Após a guerra sua estrela reduziu. Fez Weekend at the Waldorf  [Aqui Começa a Vida] (45, Robert Z. Leonard), Magnificent Doll [No Limiar da Glória] (46, Frank Borzage), e It Had to Be You [Tem que Ser Você] (47, Rudolph Maté e Don Hartman). Então houve um hiato de dois anos antes do reencontro com Astaire em The Barkleys of Broadway [Ciúme, Sinal de Amor] (49, Charles Walters). Por então, no entanto, estava mesclando comédias e dramas turbinados, para os quais não estava verdadeiramente equipada. Somente Monkey Bussiness [O Inventor da Mocidade] (52, Howard Hawks)  é memóravel  entre seus últimos filmes.
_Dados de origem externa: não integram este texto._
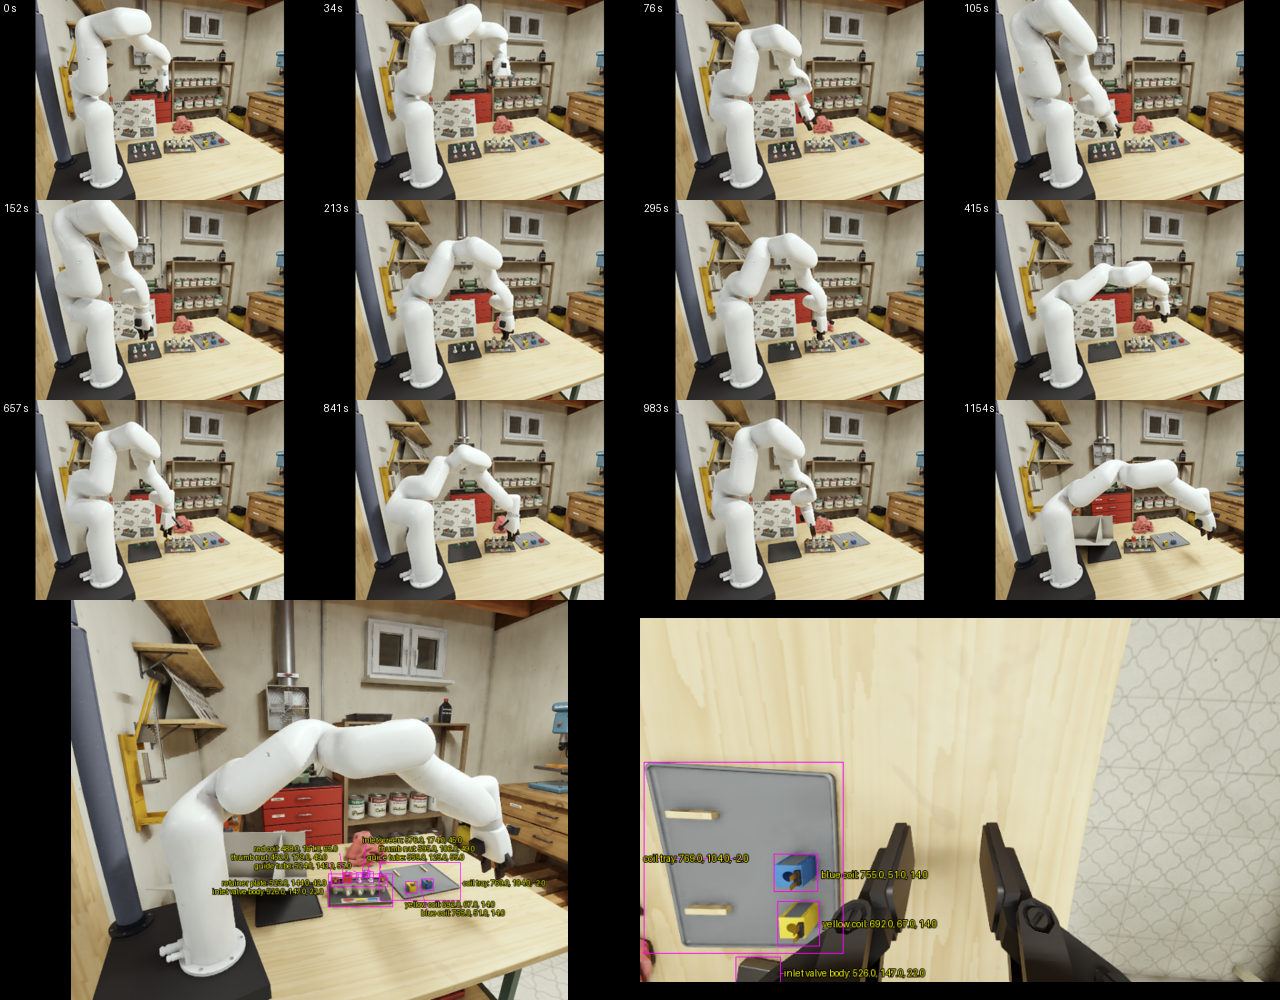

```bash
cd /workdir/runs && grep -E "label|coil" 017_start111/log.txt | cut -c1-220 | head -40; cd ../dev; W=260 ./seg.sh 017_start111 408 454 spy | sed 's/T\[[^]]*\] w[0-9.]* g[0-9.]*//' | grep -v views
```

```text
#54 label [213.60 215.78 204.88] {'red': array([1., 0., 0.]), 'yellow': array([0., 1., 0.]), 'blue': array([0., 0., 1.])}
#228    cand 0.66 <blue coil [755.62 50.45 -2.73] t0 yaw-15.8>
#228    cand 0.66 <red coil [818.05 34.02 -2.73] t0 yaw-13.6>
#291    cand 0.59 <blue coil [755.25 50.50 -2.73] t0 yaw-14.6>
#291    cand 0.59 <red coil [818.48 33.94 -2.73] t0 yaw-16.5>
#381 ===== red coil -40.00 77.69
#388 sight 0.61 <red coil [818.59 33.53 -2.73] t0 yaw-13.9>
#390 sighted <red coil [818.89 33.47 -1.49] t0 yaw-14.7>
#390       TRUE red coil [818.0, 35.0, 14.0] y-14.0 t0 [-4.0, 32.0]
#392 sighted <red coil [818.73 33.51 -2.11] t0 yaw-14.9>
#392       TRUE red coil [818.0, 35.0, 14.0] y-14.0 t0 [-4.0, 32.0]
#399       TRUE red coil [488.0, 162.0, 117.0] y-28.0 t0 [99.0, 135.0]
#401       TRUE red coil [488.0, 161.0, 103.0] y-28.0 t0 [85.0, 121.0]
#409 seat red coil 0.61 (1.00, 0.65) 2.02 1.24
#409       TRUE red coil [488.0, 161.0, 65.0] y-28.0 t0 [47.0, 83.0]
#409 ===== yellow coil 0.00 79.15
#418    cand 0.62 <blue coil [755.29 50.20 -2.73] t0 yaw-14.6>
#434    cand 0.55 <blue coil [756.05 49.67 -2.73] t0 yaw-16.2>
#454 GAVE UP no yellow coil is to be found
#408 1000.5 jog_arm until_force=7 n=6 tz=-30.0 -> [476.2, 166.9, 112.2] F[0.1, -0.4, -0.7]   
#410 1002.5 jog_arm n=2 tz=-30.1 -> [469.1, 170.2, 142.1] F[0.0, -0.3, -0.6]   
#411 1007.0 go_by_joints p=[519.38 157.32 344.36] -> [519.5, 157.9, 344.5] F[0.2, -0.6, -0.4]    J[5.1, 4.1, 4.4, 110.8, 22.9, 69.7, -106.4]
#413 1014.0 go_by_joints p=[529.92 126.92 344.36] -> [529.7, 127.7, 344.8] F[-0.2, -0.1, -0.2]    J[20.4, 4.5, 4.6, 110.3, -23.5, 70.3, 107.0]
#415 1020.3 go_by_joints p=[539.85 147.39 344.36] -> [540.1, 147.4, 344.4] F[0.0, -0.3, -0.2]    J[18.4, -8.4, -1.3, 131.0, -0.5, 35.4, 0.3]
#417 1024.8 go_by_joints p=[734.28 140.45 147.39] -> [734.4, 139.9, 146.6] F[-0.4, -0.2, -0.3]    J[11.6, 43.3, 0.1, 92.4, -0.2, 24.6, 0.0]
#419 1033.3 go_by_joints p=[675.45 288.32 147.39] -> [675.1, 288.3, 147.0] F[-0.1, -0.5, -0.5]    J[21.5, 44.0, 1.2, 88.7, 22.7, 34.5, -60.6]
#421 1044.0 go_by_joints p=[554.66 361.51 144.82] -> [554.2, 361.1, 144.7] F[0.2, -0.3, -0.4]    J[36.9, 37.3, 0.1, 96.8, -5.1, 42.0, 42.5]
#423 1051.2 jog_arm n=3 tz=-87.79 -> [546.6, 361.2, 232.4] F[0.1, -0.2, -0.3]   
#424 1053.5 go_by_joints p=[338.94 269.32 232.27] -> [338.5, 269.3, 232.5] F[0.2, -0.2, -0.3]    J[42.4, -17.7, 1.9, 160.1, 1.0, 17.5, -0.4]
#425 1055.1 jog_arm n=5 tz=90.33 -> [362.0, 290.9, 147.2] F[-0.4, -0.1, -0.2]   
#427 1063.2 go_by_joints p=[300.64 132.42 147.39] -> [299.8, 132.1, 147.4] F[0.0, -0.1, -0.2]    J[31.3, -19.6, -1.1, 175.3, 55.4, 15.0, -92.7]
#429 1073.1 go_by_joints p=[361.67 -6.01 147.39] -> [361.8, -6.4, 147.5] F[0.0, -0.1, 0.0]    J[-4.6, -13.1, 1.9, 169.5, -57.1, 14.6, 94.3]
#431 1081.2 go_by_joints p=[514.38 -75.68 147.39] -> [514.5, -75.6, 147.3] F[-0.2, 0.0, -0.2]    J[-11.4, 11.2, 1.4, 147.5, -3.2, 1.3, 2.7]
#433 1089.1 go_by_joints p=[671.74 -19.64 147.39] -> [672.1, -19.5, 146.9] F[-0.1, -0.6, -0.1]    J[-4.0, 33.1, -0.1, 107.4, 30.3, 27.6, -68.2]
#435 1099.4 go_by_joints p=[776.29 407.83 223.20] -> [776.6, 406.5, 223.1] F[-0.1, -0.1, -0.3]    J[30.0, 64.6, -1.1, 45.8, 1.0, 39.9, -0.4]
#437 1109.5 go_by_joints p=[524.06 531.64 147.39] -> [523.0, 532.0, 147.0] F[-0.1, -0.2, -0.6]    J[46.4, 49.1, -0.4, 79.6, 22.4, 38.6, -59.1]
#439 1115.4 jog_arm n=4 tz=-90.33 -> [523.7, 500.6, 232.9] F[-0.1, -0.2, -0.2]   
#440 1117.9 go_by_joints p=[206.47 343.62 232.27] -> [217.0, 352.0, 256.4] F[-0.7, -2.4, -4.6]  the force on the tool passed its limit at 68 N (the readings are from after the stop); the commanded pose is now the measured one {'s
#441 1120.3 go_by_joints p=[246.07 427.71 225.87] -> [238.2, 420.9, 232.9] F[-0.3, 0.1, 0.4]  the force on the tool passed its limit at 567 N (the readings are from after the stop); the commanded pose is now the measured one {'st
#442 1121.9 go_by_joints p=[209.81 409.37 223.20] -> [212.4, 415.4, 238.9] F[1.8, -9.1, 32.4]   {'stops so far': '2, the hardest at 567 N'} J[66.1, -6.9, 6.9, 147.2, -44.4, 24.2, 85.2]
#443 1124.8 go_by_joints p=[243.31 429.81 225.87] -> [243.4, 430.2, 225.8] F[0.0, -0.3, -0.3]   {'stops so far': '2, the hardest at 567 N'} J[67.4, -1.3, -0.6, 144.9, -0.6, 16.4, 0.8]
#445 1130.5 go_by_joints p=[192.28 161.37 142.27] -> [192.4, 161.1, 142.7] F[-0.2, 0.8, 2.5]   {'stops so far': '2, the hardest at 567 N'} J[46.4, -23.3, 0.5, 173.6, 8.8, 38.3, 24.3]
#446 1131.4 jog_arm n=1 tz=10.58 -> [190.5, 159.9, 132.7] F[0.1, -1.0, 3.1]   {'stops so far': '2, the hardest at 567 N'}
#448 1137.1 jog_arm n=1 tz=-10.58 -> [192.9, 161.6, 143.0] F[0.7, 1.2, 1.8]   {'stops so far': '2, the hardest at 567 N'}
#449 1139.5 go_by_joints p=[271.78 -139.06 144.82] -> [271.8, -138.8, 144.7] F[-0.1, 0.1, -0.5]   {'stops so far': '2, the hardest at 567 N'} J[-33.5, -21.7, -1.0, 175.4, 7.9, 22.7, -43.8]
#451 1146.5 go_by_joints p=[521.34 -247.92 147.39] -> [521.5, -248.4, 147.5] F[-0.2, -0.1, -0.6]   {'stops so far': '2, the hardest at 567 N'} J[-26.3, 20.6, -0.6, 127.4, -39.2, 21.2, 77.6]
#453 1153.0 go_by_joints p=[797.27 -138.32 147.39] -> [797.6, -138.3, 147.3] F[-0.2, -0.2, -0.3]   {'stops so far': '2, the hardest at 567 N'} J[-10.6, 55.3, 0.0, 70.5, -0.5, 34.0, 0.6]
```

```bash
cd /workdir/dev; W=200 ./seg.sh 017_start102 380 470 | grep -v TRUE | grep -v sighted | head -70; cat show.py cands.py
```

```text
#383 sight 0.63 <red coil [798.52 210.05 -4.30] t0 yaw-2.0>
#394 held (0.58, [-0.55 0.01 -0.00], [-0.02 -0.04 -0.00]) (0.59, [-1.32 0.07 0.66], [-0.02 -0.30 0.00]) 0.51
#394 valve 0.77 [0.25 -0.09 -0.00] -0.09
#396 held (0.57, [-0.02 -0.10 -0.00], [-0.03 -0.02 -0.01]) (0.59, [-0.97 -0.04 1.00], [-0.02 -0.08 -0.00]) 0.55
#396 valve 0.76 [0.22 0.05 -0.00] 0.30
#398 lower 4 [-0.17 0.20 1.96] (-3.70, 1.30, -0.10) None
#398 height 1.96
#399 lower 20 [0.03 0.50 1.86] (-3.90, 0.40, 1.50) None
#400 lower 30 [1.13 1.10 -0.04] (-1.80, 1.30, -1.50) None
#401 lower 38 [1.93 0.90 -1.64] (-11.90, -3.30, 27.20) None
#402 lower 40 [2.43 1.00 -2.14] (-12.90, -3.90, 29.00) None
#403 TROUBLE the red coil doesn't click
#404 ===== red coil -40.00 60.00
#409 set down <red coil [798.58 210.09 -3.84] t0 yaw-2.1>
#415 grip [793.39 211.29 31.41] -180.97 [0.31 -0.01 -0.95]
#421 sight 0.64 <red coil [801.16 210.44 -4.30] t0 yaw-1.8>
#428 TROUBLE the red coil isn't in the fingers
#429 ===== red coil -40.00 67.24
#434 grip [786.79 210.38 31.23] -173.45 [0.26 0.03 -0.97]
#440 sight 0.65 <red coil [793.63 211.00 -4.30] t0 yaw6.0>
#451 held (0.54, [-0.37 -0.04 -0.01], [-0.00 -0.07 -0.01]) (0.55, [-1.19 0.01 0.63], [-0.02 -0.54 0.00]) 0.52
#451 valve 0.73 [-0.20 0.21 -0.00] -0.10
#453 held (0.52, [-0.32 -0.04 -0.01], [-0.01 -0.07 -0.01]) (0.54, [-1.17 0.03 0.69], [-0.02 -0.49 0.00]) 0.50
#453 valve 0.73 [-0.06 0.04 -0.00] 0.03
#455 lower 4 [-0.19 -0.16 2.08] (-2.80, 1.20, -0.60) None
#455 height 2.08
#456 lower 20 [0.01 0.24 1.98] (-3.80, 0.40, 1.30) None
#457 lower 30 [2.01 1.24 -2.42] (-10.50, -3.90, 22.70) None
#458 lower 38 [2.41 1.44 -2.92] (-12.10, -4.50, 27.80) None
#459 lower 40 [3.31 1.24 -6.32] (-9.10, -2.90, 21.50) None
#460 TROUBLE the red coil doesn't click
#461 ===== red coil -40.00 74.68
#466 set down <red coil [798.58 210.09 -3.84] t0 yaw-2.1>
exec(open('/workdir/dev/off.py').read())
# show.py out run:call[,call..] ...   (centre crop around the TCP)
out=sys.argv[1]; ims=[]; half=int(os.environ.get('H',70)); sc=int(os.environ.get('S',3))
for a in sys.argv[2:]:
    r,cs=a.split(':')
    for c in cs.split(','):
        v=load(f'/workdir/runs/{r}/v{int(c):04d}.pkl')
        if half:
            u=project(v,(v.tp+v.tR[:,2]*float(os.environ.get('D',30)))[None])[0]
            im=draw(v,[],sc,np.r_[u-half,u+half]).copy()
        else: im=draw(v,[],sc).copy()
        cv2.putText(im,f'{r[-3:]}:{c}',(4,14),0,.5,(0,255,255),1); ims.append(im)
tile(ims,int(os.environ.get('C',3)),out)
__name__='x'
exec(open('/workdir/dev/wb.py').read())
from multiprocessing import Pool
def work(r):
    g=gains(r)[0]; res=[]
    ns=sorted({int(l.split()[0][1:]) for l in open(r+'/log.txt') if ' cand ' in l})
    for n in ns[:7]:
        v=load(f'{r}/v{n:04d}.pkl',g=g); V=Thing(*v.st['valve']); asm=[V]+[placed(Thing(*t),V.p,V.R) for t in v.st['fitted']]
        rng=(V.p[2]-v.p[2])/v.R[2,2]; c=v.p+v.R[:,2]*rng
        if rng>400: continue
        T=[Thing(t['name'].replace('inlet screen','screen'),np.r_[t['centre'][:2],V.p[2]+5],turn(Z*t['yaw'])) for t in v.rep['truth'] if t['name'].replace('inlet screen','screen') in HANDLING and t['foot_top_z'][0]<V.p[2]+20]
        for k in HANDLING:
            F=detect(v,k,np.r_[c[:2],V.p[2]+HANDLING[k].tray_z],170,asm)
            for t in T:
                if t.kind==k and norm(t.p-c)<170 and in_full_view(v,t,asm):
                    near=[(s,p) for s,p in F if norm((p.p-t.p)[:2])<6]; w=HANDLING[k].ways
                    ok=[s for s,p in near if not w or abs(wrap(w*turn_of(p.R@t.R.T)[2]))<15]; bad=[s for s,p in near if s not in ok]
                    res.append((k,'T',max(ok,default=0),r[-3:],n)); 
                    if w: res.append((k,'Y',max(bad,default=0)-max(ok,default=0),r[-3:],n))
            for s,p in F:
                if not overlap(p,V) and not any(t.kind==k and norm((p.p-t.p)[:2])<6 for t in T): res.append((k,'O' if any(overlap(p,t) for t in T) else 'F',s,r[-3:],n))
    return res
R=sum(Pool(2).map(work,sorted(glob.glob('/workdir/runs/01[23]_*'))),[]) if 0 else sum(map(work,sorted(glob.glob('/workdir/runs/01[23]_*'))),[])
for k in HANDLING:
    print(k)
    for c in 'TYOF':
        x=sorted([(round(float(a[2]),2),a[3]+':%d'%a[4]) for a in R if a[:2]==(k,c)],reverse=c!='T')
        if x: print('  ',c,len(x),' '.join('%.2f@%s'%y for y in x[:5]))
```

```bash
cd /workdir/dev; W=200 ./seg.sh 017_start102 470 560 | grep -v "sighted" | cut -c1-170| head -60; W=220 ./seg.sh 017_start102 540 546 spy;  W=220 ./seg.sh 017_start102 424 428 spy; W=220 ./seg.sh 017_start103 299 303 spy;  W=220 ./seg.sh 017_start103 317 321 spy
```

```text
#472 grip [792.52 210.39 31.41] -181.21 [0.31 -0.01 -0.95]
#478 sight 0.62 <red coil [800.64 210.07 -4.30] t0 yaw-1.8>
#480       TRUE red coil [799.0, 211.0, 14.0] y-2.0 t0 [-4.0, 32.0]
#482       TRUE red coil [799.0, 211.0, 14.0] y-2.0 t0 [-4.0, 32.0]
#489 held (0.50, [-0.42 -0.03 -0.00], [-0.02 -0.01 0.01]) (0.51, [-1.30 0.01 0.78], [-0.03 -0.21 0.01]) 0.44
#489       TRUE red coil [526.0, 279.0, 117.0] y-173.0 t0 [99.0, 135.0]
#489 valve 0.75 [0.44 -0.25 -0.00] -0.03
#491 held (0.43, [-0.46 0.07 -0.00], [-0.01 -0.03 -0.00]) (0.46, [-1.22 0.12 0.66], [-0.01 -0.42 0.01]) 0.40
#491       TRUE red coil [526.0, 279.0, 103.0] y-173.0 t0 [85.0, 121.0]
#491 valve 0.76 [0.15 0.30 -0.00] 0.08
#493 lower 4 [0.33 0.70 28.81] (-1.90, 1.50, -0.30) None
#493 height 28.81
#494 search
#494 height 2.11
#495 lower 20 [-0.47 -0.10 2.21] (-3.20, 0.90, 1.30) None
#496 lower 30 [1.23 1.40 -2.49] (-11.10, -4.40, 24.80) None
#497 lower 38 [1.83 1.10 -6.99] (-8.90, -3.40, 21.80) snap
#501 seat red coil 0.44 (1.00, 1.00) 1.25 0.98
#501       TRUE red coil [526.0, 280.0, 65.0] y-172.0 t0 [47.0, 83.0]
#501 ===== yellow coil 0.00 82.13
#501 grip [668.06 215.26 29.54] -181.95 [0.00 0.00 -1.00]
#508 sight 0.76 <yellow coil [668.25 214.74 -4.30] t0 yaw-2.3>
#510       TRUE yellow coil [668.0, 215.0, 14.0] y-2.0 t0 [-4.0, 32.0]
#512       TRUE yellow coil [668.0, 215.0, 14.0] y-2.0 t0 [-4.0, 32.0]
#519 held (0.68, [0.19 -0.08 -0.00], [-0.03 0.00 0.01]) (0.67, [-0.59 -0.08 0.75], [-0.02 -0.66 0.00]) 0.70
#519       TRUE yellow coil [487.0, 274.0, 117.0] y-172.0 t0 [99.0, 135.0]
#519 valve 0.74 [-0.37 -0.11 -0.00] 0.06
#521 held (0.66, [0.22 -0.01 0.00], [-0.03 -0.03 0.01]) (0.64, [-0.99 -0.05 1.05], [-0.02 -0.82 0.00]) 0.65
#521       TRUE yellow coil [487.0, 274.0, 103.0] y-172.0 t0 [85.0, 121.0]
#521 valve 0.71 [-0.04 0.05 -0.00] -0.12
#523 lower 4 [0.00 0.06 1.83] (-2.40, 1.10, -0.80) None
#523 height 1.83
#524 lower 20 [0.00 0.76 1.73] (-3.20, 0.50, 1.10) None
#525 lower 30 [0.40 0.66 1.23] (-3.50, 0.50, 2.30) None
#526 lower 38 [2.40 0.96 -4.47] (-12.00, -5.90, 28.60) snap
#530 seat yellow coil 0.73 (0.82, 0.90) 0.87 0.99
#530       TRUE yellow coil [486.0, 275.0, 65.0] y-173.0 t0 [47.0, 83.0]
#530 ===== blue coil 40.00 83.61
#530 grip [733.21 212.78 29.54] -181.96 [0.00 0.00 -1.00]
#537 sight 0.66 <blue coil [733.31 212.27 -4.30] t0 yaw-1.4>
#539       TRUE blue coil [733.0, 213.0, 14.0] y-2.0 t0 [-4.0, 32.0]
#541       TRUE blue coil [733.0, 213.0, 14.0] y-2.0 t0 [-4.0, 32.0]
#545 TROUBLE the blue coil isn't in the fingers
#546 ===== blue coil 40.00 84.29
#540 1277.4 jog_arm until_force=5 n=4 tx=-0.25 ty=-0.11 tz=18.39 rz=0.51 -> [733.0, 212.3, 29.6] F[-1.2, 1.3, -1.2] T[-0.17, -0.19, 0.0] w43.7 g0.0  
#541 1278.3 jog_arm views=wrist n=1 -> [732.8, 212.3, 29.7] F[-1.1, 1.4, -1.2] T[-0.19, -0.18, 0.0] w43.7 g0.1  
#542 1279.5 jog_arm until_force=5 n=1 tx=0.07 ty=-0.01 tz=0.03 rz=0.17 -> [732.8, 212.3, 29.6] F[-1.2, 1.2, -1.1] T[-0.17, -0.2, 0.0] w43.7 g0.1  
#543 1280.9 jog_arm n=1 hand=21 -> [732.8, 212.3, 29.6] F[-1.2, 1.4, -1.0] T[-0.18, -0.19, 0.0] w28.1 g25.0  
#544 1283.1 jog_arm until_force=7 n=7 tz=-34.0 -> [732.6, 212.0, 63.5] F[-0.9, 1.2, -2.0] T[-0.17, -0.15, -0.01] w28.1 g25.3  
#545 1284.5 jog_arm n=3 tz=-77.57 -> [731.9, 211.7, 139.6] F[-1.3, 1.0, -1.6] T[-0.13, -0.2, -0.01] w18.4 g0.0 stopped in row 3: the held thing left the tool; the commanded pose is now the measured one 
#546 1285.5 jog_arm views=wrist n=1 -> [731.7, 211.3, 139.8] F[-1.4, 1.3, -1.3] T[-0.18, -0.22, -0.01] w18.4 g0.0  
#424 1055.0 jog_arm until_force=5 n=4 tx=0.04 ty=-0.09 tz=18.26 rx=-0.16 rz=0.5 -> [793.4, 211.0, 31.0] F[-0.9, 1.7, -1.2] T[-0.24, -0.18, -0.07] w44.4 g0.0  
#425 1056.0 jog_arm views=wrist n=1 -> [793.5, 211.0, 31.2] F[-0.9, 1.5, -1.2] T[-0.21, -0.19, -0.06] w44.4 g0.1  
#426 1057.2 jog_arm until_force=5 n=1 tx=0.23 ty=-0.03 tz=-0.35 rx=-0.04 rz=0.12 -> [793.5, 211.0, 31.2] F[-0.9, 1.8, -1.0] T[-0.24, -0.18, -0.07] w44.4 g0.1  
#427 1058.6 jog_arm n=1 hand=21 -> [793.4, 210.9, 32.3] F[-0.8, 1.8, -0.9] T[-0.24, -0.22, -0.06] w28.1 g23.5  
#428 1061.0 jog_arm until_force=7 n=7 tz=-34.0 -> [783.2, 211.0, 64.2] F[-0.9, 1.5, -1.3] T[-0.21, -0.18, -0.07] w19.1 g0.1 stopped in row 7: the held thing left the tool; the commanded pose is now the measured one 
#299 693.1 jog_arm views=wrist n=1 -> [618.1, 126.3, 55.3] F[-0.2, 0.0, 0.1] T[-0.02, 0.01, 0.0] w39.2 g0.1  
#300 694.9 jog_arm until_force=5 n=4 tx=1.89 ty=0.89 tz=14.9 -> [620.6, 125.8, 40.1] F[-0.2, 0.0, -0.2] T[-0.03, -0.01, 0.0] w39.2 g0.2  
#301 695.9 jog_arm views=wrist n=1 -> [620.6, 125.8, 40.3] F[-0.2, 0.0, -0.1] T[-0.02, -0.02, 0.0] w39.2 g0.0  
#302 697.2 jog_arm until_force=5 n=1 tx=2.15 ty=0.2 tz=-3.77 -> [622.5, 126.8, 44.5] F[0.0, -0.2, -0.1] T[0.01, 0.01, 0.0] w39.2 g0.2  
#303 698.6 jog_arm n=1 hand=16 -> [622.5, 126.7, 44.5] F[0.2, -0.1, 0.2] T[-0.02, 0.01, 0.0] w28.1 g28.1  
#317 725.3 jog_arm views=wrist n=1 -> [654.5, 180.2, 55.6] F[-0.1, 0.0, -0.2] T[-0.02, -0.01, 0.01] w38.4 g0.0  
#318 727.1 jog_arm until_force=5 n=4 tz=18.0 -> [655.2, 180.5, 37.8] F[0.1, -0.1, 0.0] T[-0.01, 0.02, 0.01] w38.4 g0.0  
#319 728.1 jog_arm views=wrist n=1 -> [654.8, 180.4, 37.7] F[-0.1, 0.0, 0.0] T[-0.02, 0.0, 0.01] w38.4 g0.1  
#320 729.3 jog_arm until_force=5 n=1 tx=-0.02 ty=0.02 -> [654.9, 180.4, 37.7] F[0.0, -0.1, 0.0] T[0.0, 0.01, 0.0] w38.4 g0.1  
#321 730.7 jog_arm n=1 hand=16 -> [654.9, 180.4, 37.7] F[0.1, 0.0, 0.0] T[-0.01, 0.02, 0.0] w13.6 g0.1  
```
Em outros casos, raramente estava à vontade: Perfect Strangers [Duas Almas, Dois Destinos] (50, Bretaigne Windust); Storm Warning [Dilema de uma Consciência] (50, Stuart Heisler); Dreamboat [O Gênio na Televisão] (52, Claude Binyon); Forever Female [No Entardacer da Vida] (53, Irving Rapper); The Beautiful Stranger [Coisas da Sorte] (54, David Miller; Black Widow [A Viúva Negra] (54, Nunnally Johnson); Tight Spot [Ratos Humanos] (55, Phil Karlson); Teenage Rebel [Alma Rebelde] (56, Edmund Goulding); Oh, Men! Oh, Women! [Os Noivos de Minha Noiva] (57, Johnson); e The First Travelling Saleslady [Mulheres, Sempre Mulheres] (56, Arthur Lubin). Após então, fez somente duas esquisitices: Quick, Let's Get Married (65, William Dieterle) e Harlow [Harlow: A Vênus Platinada] (65, Alex Segal*).

Texto: Thomson, David. The New Biographical Dictonary of  Film. N. York: Alfred A. Knopf, 2014, pp. 2272-74. 

N. do E: (*) no IMDB é creditado como tendo sido dirigido por Gordon Douglas e não há referência a participação de Rogers no elenco.